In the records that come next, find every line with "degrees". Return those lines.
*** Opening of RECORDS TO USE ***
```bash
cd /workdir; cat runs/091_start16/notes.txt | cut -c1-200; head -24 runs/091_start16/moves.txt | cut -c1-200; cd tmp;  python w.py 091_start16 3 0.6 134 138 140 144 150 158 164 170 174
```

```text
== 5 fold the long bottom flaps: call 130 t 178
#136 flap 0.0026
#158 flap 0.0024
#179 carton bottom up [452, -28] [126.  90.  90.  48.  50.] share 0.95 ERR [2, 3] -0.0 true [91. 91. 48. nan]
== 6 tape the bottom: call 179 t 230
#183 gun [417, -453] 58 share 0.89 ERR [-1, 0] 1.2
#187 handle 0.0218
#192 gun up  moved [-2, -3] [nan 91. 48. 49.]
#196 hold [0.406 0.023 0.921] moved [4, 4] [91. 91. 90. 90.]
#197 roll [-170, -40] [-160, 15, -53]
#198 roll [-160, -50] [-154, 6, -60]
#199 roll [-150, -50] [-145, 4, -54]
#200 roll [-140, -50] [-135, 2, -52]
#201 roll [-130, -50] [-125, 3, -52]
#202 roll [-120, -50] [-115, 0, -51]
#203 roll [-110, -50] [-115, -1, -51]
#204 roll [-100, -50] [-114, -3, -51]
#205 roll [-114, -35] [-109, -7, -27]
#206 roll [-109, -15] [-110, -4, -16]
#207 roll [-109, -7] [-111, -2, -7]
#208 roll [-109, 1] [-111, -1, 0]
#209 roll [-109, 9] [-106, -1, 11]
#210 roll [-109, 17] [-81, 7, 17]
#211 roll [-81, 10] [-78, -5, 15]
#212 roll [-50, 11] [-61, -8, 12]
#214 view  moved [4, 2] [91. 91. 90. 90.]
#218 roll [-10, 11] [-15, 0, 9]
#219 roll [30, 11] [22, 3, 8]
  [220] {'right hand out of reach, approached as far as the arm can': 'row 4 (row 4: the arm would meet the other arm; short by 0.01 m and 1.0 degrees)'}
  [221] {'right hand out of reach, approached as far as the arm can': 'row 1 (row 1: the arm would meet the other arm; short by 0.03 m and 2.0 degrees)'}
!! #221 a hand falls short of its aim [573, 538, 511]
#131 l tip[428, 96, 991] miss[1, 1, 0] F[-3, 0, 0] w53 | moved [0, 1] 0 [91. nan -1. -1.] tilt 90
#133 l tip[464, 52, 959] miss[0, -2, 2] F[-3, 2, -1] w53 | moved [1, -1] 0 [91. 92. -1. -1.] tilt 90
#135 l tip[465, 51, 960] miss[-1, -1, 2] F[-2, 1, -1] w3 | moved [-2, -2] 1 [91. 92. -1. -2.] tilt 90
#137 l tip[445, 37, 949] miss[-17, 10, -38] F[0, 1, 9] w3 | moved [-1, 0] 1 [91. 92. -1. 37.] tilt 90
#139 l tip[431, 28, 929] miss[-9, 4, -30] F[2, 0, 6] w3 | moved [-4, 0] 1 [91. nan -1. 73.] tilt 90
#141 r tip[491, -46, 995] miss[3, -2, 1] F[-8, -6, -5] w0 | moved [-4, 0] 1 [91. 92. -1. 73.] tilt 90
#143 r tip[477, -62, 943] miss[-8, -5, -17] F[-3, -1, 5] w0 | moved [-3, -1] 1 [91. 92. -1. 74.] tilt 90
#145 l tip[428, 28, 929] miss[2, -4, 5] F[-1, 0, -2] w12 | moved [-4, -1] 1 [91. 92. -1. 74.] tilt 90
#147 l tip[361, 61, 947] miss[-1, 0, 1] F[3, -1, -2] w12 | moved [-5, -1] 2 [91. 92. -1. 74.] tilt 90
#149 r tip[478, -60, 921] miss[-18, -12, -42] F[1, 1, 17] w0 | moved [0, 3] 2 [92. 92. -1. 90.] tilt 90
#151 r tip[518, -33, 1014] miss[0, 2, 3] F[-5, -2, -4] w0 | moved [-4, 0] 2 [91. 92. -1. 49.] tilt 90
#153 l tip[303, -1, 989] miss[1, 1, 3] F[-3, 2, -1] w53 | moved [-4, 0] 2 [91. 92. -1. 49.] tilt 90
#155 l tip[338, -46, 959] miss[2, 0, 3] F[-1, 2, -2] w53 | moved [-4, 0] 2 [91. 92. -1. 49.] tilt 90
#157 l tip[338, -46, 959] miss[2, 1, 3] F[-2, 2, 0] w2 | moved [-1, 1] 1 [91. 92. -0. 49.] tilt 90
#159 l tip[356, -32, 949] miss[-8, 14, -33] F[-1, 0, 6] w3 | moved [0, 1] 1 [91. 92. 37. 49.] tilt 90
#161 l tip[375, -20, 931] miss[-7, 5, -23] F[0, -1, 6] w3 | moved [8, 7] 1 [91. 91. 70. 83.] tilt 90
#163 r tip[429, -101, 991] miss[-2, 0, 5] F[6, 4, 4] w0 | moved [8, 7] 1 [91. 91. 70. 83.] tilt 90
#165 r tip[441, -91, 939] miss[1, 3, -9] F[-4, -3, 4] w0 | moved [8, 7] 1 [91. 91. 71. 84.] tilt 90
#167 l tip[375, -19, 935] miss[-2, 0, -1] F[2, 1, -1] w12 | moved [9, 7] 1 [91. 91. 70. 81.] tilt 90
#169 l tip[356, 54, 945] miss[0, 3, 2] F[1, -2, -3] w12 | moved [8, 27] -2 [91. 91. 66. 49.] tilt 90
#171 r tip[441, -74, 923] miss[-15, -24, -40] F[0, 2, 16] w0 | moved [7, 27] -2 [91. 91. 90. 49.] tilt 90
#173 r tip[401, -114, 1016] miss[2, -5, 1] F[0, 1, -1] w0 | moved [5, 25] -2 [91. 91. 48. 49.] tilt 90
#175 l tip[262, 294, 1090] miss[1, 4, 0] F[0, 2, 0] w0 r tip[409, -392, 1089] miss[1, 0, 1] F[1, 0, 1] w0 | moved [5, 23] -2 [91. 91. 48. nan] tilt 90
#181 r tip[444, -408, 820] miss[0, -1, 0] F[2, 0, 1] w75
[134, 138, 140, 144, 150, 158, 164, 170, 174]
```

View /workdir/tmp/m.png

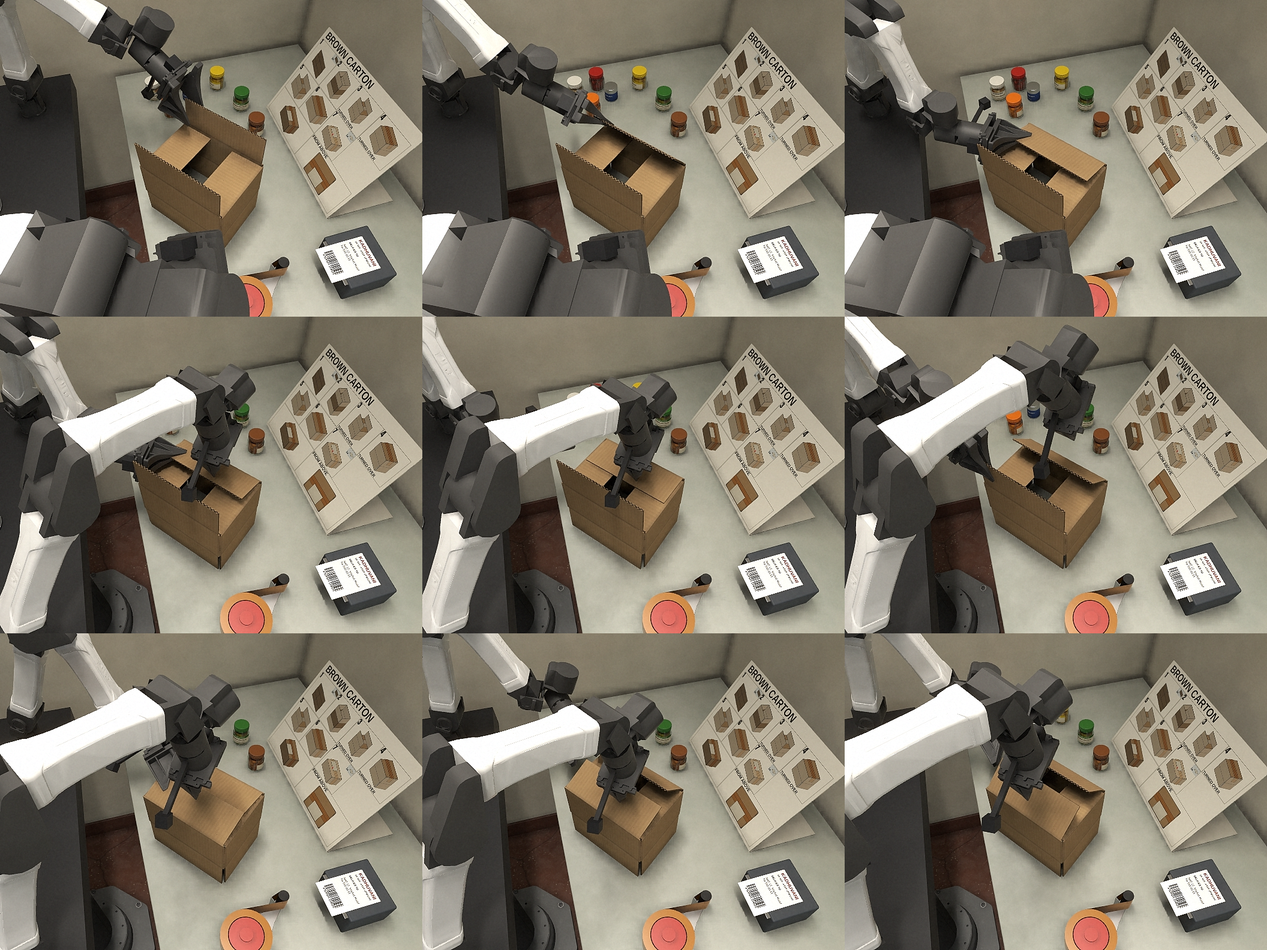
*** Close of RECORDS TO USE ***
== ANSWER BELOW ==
  [220] {'right hand out of reach, approached as far as the arm can': 'row 4 (row 4: the arm would meet the other arm; short by 0.01 m and 1.0 degrees)'}
  [221] {'right hand out of reach, approached as far as the arm can': 'row 1 (row 1: the arm would meet the other arm; short by 0.03 m and 2.0 degrees)'}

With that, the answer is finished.